Let me reiterate here, I think these questions are entirely sensible. This is complicated math. I just want to do my best to explain the gate theory of pace of play, and how it applies to reachable par fives. I hope I'm not coming off as shouty.

Am I reading the math right? 6 groups per hour…does that mean each hole takes roughly 10 minutes to play? Does that mean a total of 180 minutes or 3 hours to play the course in this model? So if there is one bottleneck the pace of play drops to 4.5 hours for the round after the bottleneck? So in theory if the bottleneck doesn’t happen until the 18th the time for the round should be about 3:05?
The model has par 3 hole taking 10 minutes, par 4 holes taking 15 minutes (importantly with cycle time of 9 minutes, since two groups can be on the hole at the same time), and par 5 holes taking 20 minutes (cycle time 9 minutes with 3 groups on the hole at a time). In the most ideal conditions, every player playing to the green in two, I'm not entirely sure off hand whether the cycle time changes, it depends on whether or not they clear the green quickly enough, but it definitely does when someone in the group lays up.

I will reproduce Figure 2 here for you:
They miss greens in two shots at par 4 holes too.


Yes the longer the hole the more likely they are to miss the green, but I suspect three players playing most holes one member of the trio will miss the green in two strokes.
The missing time you're not accounting for is both the extra walking, and the fact that lay ups also miss the green, which still adds additional time.
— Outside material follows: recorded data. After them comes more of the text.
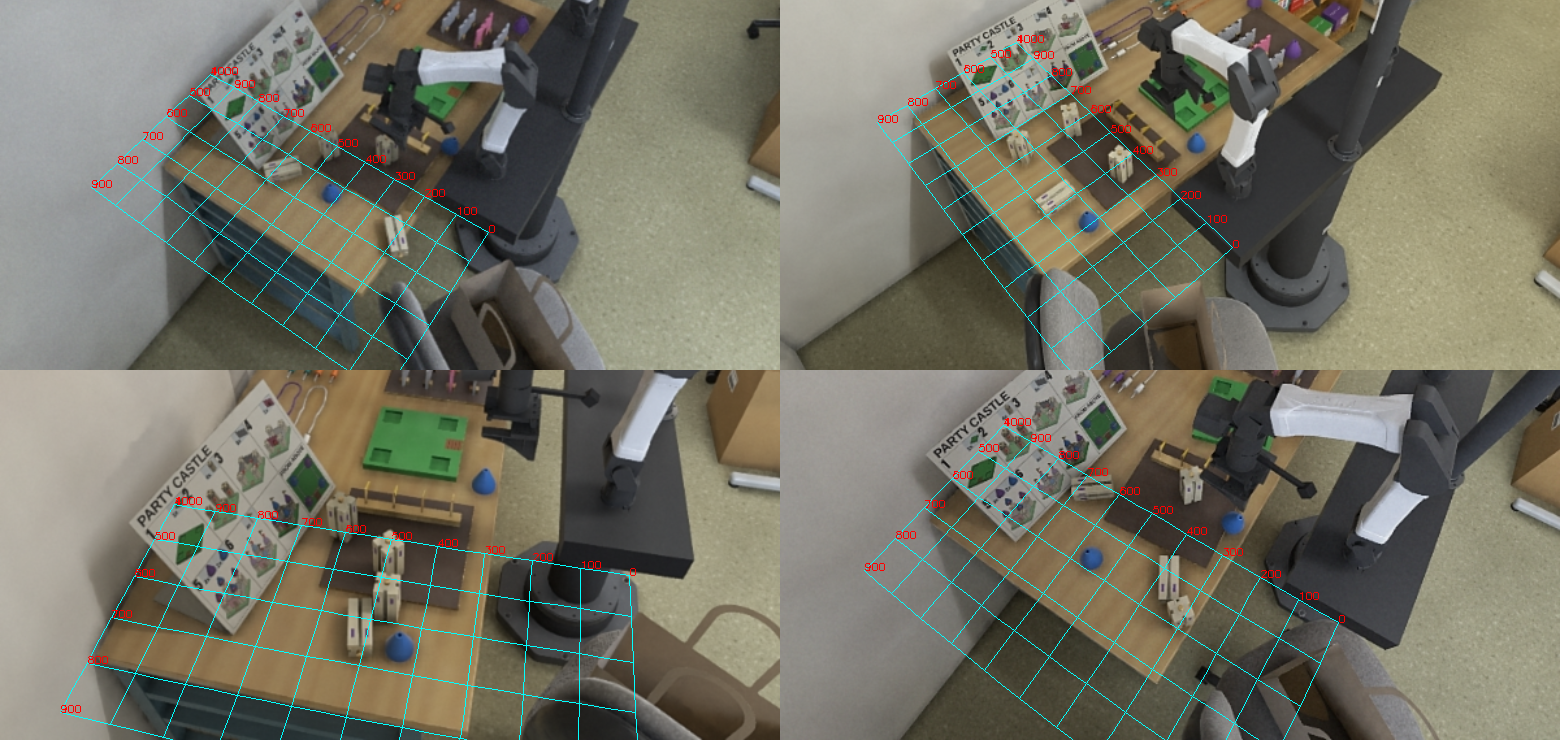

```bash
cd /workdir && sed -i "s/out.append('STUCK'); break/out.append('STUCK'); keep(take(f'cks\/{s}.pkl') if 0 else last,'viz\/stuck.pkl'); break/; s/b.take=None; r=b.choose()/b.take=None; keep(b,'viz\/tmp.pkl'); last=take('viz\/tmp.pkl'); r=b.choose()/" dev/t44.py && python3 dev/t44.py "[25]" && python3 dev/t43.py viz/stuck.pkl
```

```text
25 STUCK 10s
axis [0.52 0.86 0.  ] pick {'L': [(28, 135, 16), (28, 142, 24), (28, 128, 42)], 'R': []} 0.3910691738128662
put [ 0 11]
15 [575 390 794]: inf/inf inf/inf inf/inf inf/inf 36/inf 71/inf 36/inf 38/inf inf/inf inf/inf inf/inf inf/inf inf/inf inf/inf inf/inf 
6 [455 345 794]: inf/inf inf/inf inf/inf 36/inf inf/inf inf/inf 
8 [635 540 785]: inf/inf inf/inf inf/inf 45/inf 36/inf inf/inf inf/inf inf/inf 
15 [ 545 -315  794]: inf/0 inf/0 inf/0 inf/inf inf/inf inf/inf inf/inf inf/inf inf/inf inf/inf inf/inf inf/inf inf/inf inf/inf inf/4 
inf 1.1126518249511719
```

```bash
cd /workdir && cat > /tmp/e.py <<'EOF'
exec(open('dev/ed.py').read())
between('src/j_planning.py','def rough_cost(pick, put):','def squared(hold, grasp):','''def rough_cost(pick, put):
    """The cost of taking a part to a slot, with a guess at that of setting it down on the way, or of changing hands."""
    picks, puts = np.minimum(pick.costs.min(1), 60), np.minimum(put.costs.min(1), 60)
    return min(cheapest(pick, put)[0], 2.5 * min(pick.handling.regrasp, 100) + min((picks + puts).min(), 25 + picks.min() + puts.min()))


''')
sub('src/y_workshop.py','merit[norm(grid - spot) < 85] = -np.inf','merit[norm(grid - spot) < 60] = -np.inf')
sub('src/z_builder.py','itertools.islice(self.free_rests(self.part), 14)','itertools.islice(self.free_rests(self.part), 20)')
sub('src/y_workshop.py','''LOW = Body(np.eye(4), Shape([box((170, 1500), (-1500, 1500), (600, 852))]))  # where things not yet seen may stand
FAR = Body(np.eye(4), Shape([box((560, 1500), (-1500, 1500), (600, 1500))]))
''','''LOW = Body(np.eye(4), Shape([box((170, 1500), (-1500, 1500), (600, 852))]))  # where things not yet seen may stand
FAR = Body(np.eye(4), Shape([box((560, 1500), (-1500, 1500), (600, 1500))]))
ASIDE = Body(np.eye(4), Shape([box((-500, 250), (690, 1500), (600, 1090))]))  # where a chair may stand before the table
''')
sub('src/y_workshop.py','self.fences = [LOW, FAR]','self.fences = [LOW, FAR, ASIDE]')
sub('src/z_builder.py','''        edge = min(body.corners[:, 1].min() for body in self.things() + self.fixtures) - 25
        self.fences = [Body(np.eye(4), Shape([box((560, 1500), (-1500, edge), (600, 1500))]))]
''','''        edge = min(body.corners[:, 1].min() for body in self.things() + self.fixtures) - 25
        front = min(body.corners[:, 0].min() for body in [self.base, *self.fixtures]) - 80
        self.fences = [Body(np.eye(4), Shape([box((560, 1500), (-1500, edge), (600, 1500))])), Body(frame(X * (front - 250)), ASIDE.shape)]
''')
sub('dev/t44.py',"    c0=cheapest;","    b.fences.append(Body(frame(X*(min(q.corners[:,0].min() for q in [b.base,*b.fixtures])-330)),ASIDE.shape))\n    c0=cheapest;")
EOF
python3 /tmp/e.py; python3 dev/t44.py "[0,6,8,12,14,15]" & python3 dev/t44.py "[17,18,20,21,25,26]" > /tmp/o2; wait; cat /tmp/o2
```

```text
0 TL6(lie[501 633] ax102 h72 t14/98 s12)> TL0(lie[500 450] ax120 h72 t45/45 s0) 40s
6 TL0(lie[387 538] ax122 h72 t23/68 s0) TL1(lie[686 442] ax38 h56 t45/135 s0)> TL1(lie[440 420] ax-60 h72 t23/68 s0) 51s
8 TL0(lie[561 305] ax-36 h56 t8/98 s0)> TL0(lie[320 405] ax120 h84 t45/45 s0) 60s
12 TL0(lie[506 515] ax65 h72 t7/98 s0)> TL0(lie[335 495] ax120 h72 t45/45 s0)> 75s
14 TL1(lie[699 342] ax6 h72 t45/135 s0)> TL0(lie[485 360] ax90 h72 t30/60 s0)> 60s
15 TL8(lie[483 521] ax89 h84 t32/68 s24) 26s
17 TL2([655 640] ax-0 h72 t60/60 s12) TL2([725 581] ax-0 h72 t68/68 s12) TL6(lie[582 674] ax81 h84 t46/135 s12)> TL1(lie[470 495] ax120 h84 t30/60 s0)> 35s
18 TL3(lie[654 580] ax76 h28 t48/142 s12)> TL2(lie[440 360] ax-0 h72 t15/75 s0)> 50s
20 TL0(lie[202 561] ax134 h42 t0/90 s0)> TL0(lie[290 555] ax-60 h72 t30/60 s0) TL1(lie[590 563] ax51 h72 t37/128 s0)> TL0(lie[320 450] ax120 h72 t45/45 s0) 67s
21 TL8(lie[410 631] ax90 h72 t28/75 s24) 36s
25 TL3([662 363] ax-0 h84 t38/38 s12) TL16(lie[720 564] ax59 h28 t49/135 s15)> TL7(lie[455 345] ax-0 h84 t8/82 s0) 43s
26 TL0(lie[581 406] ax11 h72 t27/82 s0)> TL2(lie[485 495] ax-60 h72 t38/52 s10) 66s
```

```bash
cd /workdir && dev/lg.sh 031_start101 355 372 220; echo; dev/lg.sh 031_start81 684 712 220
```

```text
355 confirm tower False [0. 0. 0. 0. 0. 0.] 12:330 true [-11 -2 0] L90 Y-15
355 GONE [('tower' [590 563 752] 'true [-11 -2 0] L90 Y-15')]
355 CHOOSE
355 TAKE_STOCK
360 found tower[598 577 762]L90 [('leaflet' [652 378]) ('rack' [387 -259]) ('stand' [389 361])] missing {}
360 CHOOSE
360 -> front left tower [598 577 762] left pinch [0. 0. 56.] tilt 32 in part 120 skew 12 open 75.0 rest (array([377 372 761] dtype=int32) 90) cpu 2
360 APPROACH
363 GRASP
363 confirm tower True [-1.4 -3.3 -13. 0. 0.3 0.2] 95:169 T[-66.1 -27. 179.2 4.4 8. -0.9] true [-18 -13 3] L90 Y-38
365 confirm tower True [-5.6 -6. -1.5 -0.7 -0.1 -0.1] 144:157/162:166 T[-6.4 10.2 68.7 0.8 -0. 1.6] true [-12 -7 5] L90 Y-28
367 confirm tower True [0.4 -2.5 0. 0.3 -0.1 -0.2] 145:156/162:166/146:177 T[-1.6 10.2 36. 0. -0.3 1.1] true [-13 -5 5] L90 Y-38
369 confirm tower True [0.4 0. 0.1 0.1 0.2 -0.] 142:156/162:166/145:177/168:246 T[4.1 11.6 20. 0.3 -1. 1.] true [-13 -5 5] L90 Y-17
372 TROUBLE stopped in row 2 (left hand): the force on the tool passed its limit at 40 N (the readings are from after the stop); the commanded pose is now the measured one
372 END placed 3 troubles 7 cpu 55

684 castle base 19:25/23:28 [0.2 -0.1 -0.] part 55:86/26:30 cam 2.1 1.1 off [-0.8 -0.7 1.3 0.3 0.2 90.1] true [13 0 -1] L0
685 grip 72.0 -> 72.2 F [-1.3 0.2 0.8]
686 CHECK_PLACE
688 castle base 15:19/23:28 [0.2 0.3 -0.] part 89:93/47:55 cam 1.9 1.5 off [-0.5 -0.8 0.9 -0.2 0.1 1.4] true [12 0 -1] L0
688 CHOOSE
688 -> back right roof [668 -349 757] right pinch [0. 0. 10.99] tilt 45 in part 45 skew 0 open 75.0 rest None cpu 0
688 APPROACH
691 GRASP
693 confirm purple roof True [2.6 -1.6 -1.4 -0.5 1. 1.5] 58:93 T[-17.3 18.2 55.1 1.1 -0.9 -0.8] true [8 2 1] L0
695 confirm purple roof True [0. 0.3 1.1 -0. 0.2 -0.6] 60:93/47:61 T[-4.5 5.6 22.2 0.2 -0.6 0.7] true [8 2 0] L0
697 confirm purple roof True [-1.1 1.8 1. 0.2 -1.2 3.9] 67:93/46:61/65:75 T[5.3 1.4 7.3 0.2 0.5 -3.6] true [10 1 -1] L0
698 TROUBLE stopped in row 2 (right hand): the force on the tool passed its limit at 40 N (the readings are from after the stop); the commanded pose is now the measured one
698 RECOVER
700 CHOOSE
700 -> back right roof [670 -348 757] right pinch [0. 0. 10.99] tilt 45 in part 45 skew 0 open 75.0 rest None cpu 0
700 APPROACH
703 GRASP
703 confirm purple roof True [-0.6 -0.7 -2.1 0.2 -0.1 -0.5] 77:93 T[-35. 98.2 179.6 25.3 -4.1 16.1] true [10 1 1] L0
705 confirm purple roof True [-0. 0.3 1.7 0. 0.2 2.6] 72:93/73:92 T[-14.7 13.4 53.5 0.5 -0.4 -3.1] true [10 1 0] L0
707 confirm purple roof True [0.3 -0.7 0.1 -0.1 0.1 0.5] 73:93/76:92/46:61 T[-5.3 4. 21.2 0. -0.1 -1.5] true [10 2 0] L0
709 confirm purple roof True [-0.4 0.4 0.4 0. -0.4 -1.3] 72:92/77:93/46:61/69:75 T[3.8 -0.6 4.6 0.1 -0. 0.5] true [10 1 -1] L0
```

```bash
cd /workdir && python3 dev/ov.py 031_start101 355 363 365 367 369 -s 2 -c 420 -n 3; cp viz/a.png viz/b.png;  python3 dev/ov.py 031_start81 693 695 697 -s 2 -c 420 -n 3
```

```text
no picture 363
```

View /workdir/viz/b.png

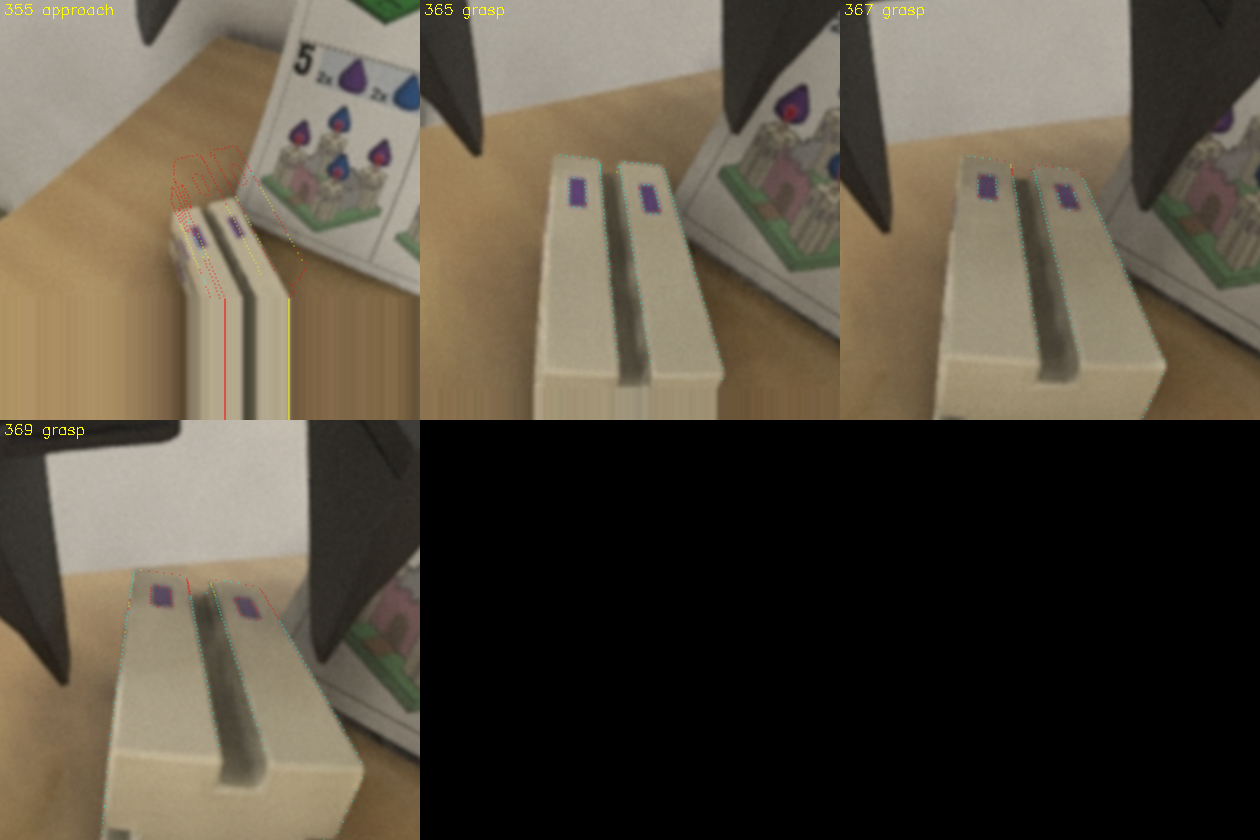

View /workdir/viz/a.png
This is a very crude model. It doesn't even account for anyone missing shots at all. The point is that we assume that any mistakes that happen on par threes, par fours, and par fives, will all effect each hole the same. The important issue is the carry capacity that the holes have, which lower the cycle time of the holes.
---

The paper is called "The Golf Course as a Factory" because, like an assembly line, nobody can move forward until the group in front has already moved. Thus, pace moves quickly when everyone is moving about the same speed, but any time there is a hole with a slower throughput, it necessarily means waiting, which causes a slowly cascading pace issue throughout the day unless the tee time intervals account for the slowest hole's cycle time (typically a par 3).
Obviously Riccio's model is very, very crude, but the point remains. Modern models that run, say, monte carlo simulations with good shots and bad shots would be more informative for individual courses when accounting for missed greens.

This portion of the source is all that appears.